Interestingly, it was an
anti-Jinnah Indian historian Dr Shamsul Islam, who exhibited how
Jinnah’s politics began being shaped as a reaction to anti-Muslim
politics first aired by Hindu nationalists. Dr Islam has reproduced
speeches, articles and pamphlets of Hindu nationalists (in this context)
in his book Revisiting the Legacy of Allah Bakhsh.
So
does this mean that, as a reaction, Jinnah was advocating an “Islamic
Republic”? Not quite. For this, one should dive deeper to investigate
how certain well-respected Islamic scholars such as the prolific Abul
Ala Maududi described Jinnah and his Pakistan Movement.

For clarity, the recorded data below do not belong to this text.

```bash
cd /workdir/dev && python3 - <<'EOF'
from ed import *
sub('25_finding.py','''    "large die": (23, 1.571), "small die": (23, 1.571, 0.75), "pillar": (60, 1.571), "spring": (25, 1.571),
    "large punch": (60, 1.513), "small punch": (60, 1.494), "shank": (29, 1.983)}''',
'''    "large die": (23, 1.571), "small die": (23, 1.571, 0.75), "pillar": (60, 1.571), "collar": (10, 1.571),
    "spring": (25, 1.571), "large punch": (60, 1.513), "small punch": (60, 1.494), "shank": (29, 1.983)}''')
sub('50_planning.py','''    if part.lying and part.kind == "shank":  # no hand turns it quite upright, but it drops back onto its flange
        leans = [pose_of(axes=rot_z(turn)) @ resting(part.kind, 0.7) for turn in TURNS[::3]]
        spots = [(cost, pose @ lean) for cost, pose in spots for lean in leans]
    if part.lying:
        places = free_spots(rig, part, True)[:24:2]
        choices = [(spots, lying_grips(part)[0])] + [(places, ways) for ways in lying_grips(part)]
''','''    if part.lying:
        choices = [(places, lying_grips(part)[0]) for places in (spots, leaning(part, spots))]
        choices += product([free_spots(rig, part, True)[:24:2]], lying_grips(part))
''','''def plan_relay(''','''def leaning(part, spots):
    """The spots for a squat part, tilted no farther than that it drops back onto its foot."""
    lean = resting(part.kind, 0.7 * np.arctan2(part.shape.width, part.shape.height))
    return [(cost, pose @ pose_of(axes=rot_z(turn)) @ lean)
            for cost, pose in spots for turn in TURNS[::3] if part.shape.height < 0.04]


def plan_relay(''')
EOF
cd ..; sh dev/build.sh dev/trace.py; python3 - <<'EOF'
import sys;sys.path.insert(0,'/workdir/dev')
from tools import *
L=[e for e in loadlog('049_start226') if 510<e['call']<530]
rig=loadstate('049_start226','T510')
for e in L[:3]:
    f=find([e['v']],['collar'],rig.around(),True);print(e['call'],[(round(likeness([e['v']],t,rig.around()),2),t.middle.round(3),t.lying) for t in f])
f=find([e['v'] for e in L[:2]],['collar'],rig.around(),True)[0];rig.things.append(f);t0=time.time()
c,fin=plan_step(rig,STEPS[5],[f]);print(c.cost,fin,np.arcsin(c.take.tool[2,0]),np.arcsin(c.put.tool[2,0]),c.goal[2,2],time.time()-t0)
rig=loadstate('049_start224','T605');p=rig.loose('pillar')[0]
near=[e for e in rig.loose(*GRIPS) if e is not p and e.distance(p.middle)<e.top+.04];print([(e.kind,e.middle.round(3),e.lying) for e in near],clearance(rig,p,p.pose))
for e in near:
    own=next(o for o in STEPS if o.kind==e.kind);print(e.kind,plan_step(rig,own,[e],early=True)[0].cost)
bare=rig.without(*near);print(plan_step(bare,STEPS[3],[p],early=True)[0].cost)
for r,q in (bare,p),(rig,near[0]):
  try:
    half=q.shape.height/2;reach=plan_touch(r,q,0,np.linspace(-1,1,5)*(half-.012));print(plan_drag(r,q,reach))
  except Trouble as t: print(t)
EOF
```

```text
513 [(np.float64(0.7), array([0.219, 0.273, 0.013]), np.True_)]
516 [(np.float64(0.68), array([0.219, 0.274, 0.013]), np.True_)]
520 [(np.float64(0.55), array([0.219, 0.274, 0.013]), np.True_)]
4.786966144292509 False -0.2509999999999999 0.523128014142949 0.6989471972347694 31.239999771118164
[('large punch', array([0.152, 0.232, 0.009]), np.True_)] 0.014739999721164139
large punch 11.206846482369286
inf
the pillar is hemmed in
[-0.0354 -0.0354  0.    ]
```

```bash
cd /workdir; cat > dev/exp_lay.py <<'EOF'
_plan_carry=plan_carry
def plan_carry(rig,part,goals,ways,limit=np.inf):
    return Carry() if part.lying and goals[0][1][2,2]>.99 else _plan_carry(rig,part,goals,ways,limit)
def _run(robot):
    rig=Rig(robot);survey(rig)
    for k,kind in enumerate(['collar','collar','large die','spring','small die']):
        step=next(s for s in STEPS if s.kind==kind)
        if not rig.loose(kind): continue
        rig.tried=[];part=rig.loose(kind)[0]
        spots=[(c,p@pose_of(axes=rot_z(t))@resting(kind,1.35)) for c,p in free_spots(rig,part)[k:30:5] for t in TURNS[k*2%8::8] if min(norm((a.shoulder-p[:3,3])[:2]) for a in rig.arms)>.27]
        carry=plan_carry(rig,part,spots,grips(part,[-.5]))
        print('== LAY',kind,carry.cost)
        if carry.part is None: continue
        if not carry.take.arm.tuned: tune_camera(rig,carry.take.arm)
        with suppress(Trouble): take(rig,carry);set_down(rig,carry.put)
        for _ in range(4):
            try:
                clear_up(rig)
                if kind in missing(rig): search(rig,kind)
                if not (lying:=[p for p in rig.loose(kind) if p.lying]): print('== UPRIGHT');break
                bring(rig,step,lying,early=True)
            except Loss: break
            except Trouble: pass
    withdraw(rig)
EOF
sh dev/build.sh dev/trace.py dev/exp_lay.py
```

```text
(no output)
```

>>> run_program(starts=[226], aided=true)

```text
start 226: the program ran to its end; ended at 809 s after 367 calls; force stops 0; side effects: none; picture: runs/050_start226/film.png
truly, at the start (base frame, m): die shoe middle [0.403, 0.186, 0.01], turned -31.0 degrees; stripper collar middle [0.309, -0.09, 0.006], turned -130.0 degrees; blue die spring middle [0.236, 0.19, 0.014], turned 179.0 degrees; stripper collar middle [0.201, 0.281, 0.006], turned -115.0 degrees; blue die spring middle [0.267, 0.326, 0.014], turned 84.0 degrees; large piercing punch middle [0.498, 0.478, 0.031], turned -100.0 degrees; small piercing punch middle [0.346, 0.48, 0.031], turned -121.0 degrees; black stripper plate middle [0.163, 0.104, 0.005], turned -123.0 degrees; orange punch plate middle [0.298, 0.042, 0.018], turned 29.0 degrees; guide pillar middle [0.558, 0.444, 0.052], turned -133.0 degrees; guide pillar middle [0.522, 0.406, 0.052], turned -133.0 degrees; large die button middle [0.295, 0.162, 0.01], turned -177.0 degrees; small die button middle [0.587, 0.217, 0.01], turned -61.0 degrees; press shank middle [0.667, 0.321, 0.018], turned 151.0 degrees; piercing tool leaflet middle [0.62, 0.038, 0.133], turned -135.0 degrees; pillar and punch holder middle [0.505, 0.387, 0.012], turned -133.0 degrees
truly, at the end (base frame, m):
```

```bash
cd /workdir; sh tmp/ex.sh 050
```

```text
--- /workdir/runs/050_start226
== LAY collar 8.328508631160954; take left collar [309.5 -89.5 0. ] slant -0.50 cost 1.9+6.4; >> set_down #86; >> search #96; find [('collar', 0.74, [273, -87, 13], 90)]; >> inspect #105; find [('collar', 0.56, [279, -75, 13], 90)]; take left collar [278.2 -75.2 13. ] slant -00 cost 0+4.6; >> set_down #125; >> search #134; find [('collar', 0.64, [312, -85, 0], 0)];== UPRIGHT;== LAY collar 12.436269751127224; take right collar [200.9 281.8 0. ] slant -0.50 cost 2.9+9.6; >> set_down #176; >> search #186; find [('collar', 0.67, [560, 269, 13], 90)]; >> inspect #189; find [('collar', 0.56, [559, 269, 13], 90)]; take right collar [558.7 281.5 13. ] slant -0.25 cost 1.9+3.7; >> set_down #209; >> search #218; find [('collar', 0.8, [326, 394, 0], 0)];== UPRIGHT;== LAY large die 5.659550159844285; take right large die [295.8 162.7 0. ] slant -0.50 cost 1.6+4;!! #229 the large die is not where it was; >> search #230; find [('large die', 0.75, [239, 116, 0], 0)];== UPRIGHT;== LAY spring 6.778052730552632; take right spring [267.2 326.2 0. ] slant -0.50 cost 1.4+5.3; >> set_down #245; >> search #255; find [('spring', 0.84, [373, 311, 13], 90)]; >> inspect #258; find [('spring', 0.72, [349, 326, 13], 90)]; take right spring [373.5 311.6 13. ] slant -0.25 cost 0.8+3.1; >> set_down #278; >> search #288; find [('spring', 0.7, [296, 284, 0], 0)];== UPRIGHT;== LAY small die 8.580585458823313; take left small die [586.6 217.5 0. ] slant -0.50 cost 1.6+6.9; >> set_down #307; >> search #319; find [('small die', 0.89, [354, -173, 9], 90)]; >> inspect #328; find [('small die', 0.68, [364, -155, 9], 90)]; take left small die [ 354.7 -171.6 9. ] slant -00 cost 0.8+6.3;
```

It’s a well-known fact that a number of clerics and
Islamic scholars associated with outfits such as Jamiat-i-Ulema
Islam-Hind and Majlis-i-Ahrar and those within the Indian National
Congress had staunchly opposed Jinnah. But most interesting is how
Maududi Sahib saw him because he (Maududi) became a Pakistani.
Professor
Ali Usman Qasmi in his essay on Maududi in “Muslims against the Muslim
League” quotes an article that Maududi wrote in the December 1939 issue
of Tafhim-ul-Quran. In it Maududi writes: “the whole world knows that he
[Jinnah] does not even know the basics of Islam…”
In
the February 1946 issue of the same journal, Maududi wrote that the
ulema joining Jinnah’s Muslim League will suffer the same fate as the
ulema in Turkey did at the hands of the secular Turkish nationalist
Kamal Ataturk. Maududi wrote that this was because the fate of the
Pakistan Movement “lay in the hands of those who believed in a secular
mode of politics and state.”
So, after Pakistan’s
creation, when most pro-Maududi elements began to suggest that Jinnah
wanted an “Islamic State,” were they also suggesting that a giant
scholar such as Maududi was wrong in his assessment of Jinnah and the
Muslim League? Poet, playwright and journalist, Safdar Mir, asked the
same question in one of his pieces in the January-February 1968 issue of
the progressive Urdu bi-monthly Nusrat.
Without really
answering this, admirers and followers of Maududi of ten point out that
he accepted the idea of Pakistan and migrated to the new country.
But Professor Qasmi in his essay writes that though Maududi migrated to Pakistan, he continued to be critical of Jinnah.
For
example, he criticised Jinnah’s August 11, 1947 speech to the
Constituent Assembly in which Jinnah explained that the new country
would be pluralistic and where the state will have nothing to do with a
citizen’s faith. Alluding to the speech, Maududi wrote (in
Tafhim-ul-Quran) that the founders of Pakistan were confused and
contradictory, talking about Islam through a secular lens and having
Western lifestyles. A long feature on Maududi in the September 1949
issue of Tafhim-ul-Quran claimed that when Maududi was put under house
arrest, the founder and leaders of Pakistan had “planned to form a
secular state”. The same feature alludes that it was Maududi who stopped
that from happening.
Maududi only fully entered the
country’s politics after Jinnah’s demise and after the passage of the
March 1949 Objectives Resolution which resolved to evolve Pakistan as an
Islamic Republic. Critics of the Resolution see the document as a
‘political stunt’ by Prime Minister Liaquat Ali Khan to appease the
religious parties, while others have called it a betrayal of Jinnah’s
vision of a pluralistic Muslim-majority country. They claim that it
would never have been authored had Jinnah not passed away so soon after
the creation of Pakistan. The historical evidence displayed in this
piece tends to point towards a similar deduction.